Mas, para depois da saída da troika, haveria possibilidades de privatizar, segundo o mesmo programa. A CGD poderia "ser levada à bolsa, a fim de dispersar uma parte minoritária do seu capital social, dentro dos objectivos estratégicos de uma maior eficiência, redução do potencial de interferências políticas e contributo para a redução da dívida pública do Estado e o reforço dos seus rácios de capital. Nenhum accionista a título individual deverá deter uma participação de capital votante superior a um nível a fixar, numa óptica de dispersão accionista". Em linha com o que pensava o líder do partido, Passos Coelho.

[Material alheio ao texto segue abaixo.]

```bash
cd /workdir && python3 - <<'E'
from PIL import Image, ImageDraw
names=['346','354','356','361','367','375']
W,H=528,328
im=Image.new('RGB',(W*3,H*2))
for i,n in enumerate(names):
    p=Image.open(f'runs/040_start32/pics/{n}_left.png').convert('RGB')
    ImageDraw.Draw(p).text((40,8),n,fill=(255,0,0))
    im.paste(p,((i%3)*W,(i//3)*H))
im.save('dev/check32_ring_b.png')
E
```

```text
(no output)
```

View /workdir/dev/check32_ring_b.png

Só que os sociais-democratas não estavam sozinhos no Governo. Ao seu lado tinham o CDS, contra a opção. Eram precisas cedências também aqui. Era necessário um acordo entre os dois partidos. A posição sobre a CGD era uma linha vermelha para os centristas. A privatização nunca aconteceu nem esteve no programa de Governo. Nem antes da troika nem após a sua saída. Aliás, em 2015, quando PSD e CDS se juntaram para o novo acto eleitoral na Coligação Portugal À Frente, não se fala em privatização da Caixa mas apenas na maximização "do apoio ao tecido empresarial, com particular destaque para as empresas exportadoras e produtoras de bens e serviços transaccionáveis, bem como o empreendedorismo e a inovação, sobretudo nas PME".

Sobre a venda a privados já nada constava. Não era um plano que unia os dois partidos.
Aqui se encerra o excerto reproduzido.